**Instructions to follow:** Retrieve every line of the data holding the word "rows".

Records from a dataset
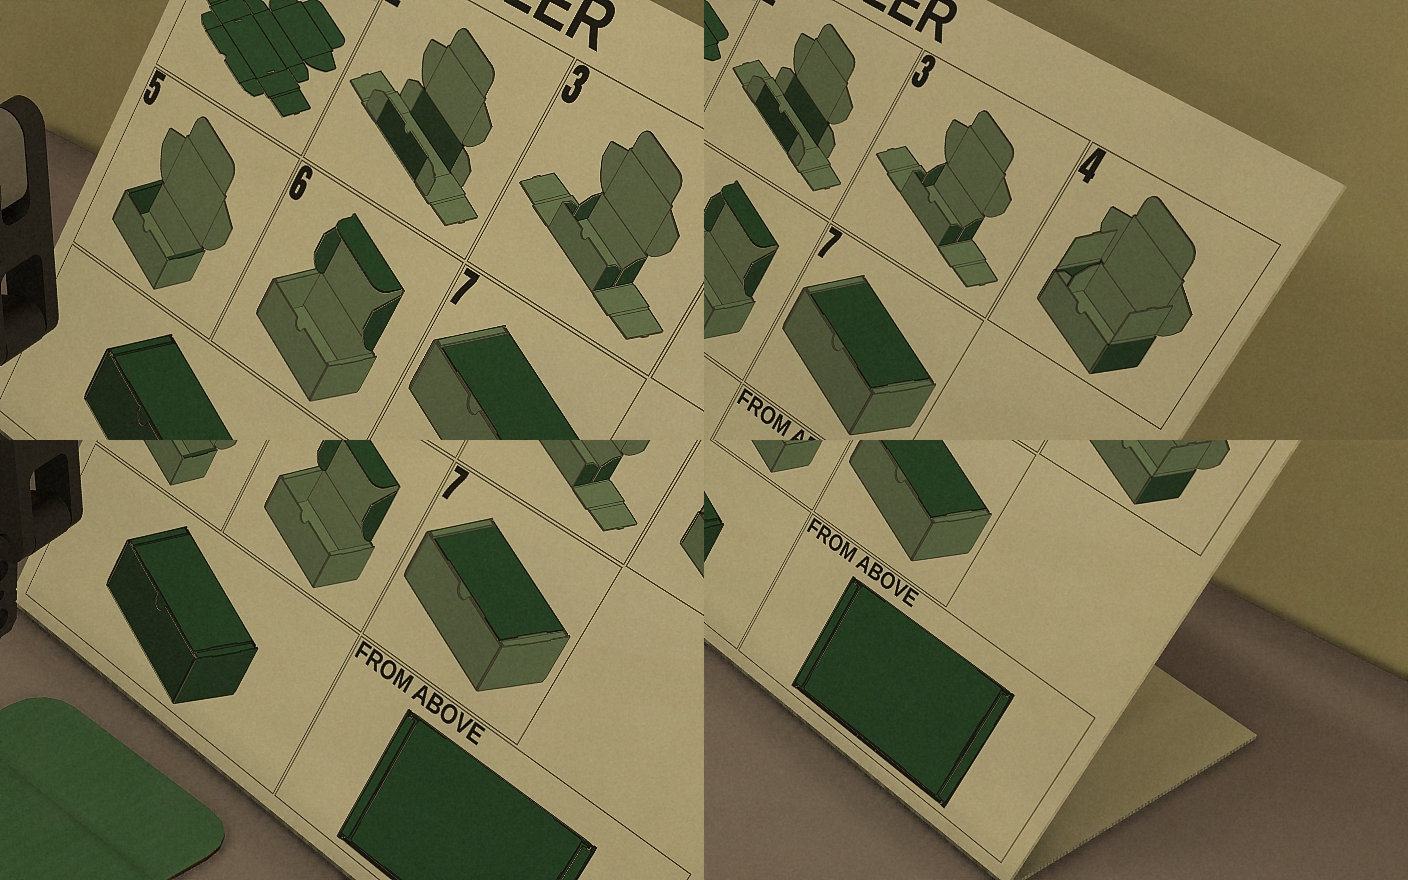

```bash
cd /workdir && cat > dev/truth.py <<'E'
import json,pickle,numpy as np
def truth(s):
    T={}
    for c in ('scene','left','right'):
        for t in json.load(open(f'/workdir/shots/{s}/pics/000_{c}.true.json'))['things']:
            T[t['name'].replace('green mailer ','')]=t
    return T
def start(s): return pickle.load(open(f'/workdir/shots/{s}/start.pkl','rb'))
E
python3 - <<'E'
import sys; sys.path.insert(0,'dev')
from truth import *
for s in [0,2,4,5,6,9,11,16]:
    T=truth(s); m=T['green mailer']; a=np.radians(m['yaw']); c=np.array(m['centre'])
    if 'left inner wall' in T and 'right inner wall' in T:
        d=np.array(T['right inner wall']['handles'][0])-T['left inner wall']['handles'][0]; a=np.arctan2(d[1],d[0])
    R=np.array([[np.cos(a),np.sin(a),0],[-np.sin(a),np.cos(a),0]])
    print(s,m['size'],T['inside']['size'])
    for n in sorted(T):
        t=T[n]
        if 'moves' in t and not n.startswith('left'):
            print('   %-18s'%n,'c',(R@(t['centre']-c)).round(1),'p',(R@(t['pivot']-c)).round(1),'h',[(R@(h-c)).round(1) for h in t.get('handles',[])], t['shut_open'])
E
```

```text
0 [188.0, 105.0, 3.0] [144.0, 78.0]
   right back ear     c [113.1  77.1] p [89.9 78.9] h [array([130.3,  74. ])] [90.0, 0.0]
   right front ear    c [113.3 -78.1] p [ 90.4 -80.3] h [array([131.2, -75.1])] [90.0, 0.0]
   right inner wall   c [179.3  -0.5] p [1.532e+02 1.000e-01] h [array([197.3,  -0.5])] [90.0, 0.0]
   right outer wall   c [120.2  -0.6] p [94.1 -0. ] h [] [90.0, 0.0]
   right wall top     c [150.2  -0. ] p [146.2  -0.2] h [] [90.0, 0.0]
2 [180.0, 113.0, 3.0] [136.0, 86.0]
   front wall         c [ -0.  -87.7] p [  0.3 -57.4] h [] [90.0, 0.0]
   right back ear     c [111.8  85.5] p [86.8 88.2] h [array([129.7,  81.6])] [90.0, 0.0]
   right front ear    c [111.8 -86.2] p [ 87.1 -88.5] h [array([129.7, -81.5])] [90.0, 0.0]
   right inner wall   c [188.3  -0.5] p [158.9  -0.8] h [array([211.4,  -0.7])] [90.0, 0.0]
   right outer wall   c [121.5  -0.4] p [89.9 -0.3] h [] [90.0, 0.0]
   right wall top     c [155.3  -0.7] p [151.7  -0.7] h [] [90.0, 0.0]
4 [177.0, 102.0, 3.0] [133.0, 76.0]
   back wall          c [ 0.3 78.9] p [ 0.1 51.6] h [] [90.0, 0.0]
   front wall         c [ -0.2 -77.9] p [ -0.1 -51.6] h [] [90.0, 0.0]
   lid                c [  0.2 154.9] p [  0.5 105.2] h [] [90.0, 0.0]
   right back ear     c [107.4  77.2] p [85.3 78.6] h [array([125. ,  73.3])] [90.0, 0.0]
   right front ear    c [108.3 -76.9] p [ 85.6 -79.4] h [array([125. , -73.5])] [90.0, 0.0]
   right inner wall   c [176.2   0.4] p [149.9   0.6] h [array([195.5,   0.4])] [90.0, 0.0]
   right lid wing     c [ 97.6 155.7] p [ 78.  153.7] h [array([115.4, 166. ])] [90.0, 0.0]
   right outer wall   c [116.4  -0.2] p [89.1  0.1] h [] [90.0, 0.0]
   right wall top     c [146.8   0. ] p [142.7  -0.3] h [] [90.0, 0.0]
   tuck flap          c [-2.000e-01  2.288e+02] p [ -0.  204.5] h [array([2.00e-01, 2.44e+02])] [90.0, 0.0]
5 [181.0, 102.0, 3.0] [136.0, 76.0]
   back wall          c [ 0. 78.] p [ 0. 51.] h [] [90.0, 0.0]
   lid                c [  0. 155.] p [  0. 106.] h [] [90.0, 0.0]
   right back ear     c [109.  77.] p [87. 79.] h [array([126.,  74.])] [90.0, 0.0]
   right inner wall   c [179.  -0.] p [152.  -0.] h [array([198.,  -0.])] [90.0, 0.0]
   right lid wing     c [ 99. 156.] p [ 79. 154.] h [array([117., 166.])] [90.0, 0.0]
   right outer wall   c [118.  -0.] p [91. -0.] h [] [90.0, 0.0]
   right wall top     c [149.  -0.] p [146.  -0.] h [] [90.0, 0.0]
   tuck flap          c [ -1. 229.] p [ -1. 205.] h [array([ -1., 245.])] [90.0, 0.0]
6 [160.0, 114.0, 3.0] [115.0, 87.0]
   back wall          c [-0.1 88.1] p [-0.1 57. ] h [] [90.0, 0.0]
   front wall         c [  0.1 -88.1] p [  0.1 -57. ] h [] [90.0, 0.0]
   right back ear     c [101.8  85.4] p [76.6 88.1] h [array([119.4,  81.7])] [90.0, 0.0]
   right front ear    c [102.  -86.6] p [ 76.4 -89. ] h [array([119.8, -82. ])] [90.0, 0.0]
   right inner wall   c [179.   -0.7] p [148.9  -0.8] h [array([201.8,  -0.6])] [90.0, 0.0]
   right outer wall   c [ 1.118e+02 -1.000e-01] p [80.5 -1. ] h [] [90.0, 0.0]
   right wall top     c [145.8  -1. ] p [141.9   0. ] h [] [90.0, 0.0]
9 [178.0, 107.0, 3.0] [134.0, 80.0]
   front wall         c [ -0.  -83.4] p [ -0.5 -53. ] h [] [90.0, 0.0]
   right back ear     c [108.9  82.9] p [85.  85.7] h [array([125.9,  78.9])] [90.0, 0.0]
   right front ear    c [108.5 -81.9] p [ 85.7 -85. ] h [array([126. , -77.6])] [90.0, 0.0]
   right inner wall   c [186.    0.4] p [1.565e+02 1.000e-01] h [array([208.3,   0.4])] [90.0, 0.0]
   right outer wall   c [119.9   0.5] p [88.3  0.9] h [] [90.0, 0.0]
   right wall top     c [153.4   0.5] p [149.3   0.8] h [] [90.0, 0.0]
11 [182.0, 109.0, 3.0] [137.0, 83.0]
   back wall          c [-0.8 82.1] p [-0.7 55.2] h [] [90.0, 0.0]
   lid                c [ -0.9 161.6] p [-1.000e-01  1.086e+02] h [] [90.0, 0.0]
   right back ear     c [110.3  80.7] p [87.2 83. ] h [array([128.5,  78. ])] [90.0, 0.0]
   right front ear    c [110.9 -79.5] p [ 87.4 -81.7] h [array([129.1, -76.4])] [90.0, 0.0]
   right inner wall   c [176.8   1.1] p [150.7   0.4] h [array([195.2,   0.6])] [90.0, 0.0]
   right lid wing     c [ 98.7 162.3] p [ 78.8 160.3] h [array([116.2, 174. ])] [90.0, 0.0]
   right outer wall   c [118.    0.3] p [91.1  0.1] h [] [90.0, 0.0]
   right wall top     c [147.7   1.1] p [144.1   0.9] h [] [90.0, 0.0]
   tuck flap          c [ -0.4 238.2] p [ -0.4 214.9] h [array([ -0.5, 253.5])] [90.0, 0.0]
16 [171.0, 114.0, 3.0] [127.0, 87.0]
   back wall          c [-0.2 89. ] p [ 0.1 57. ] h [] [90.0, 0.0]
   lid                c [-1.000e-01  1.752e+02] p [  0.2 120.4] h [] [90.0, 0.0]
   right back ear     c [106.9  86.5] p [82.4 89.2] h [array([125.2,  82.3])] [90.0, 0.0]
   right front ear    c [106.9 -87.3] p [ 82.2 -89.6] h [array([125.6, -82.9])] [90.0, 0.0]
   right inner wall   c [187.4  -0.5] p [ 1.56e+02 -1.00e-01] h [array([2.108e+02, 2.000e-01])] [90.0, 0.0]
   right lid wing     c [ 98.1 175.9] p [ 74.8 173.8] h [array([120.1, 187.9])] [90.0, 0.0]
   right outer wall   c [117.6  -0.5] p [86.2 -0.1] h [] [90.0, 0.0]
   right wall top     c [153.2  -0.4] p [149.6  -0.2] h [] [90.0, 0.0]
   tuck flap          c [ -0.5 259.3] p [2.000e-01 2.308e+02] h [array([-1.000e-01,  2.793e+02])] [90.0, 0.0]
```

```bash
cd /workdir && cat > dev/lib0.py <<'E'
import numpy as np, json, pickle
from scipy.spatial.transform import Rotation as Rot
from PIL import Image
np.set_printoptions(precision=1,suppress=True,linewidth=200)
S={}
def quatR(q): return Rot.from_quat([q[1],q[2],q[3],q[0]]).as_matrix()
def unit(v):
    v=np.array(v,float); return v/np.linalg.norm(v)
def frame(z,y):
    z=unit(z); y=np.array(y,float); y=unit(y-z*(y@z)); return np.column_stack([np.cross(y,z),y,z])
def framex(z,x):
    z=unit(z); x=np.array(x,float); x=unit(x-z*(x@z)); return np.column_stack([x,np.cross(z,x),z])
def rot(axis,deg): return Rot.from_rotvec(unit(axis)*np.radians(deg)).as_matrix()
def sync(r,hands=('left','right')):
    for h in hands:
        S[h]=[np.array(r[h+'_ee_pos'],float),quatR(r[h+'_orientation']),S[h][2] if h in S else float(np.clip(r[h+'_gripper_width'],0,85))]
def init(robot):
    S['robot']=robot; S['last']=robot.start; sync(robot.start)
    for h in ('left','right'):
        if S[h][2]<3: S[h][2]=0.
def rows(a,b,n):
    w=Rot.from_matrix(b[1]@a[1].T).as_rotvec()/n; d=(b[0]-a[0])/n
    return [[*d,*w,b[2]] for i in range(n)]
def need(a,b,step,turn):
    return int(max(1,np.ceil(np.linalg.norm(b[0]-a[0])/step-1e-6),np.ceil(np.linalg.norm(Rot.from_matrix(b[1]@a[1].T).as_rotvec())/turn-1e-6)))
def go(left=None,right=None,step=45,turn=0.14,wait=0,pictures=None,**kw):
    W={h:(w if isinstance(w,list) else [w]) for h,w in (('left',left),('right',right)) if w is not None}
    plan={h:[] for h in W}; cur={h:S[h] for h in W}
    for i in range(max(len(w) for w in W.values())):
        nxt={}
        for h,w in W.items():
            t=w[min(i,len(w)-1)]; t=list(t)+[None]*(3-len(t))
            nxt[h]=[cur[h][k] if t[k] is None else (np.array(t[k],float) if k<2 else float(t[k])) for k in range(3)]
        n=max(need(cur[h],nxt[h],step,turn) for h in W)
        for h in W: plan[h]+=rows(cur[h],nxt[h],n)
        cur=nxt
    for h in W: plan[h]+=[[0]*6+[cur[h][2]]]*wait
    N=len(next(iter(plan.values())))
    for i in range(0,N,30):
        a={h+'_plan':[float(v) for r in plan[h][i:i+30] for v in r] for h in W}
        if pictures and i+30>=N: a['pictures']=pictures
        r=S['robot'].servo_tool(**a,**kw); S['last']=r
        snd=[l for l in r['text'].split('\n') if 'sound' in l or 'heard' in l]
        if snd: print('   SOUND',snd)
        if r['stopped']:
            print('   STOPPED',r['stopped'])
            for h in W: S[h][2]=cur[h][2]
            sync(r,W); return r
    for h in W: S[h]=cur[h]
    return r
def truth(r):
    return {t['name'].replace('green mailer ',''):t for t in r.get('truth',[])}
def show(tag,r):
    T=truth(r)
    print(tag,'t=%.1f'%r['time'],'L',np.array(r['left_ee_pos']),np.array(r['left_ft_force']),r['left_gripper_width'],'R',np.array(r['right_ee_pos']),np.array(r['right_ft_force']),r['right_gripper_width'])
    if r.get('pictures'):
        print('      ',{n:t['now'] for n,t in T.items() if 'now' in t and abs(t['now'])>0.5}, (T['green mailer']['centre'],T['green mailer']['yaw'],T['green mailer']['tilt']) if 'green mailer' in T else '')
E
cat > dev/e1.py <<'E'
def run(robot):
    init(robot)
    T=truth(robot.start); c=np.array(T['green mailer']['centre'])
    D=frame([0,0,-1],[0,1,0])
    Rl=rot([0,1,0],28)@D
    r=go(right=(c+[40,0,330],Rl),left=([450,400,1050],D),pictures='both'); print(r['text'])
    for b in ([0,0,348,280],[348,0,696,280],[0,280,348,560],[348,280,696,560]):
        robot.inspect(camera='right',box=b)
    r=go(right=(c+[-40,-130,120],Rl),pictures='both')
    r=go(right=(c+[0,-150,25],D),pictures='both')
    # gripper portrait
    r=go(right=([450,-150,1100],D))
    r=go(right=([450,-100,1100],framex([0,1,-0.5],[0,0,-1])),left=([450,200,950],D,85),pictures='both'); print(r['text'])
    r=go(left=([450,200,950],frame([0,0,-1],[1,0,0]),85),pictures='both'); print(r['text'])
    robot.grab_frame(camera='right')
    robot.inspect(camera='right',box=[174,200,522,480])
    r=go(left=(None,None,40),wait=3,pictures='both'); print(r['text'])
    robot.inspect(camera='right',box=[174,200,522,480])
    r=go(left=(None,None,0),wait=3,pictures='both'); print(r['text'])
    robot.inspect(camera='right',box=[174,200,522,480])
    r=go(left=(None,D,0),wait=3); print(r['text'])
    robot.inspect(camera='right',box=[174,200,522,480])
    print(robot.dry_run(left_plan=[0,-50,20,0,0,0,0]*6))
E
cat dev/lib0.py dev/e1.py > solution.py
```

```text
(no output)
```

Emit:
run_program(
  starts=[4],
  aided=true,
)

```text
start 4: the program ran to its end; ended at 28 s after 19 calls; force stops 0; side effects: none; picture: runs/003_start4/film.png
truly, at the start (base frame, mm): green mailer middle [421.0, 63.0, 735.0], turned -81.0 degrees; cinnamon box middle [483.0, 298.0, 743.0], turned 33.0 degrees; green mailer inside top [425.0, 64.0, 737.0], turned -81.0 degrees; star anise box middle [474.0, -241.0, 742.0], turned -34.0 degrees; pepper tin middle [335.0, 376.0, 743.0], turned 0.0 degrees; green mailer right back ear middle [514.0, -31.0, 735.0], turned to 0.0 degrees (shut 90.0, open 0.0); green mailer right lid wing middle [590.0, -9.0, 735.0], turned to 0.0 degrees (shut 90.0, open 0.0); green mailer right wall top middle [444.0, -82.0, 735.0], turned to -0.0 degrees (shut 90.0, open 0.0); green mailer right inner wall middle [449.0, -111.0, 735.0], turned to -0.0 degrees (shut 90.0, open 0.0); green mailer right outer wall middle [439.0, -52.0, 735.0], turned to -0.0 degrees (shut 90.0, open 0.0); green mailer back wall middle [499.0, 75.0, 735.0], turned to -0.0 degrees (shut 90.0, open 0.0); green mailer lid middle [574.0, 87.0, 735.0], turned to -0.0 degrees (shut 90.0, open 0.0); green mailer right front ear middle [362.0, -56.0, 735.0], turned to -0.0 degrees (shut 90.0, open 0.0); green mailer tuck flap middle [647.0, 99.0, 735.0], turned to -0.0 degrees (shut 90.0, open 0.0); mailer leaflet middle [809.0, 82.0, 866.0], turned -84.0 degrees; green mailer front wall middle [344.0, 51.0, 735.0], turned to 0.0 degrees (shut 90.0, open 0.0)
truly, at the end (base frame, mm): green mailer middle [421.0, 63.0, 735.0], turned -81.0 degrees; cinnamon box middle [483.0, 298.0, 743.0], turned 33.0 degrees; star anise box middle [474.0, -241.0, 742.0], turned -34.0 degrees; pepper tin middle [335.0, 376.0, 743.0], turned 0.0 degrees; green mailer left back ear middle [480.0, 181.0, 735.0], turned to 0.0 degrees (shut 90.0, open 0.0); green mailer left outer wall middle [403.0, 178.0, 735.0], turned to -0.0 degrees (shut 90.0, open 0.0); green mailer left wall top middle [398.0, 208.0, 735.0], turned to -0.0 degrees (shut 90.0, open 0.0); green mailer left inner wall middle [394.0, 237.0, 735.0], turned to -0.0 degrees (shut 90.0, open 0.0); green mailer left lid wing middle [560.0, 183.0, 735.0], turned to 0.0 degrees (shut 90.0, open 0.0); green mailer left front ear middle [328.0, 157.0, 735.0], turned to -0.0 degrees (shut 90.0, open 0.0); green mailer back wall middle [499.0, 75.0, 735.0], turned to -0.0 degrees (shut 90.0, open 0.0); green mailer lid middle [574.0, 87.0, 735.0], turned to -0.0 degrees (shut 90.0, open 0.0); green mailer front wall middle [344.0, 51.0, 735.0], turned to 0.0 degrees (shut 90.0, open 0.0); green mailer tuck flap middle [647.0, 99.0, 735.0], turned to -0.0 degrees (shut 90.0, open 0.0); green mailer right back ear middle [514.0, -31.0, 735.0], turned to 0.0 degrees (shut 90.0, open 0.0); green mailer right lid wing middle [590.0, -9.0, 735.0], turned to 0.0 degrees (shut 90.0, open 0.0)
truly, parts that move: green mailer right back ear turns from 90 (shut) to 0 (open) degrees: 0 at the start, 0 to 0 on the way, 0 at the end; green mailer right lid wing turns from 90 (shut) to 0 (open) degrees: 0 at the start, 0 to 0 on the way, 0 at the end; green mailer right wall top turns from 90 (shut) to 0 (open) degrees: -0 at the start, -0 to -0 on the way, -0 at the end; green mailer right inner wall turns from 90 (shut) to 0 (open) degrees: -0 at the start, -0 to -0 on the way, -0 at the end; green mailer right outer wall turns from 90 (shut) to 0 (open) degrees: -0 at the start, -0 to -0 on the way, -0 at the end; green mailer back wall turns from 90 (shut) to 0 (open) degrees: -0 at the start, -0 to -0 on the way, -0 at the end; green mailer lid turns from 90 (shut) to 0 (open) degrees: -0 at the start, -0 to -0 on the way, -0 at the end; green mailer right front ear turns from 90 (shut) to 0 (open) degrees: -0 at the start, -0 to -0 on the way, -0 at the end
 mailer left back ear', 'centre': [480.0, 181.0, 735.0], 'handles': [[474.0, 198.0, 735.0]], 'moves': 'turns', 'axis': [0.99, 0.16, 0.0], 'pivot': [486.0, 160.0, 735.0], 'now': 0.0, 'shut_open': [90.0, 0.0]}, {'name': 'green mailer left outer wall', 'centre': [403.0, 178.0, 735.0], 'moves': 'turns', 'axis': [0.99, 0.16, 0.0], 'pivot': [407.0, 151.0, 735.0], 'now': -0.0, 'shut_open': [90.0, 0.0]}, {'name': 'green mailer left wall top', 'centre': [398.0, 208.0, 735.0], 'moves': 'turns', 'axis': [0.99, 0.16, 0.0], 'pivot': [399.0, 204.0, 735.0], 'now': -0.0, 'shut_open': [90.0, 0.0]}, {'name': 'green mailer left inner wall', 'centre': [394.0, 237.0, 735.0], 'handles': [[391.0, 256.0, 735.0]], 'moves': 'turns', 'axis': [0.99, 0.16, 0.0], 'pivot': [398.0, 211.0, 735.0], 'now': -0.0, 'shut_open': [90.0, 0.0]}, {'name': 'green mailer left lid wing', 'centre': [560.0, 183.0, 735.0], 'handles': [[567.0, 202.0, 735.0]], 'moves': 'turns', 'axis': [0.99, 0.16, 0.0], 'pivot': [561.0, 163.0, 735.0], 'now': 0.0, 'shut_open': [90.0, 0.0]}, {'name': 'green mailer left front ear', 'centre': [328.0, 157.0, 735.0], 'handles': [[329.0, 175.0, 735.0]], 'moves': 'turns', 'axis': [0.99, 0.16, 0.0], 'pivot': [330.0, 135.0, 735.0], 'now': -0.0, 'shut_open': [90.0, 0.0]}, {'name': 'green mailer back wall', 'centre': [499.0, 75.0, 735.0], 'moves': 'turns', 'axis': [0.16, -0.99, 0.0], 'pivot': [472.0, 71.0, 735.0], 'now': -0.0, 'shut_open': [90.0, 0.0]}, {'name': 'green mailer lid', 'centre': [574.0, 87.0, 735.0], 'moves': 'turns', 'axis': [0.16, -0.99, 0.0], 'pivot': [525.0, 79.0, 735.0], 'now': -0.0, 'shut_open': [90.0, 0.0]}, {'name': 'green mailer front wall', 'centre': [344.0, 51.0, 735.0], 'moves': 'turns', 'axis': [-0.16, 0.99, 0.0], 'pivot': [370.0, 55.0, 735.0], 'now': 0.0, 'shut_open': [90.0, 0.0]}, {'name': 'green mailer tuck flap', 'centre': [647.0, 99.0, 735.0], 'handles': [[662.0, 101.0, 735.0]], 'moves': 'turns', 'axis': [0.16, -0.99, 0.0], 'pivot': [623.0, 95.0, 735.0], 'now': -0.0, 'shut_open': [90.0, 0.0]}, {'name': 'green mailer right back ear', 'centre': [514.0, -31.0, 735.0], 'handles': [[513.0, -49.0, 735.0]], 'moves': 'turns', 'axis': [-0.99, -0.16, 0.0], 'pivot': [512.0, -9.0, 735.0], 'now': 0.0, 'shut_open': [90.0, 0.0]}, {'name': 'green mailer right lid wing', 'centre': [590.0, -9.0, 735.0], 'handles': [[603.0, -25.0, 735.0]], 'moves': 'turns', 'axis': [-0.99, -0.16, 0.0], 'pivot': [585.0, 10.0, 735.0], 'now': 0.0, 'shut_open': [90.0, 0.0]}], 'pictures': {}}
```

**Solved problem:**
def rows(a,b,n):
        for h in W: plan[h]+=rows(cur[h],nxt[h],n)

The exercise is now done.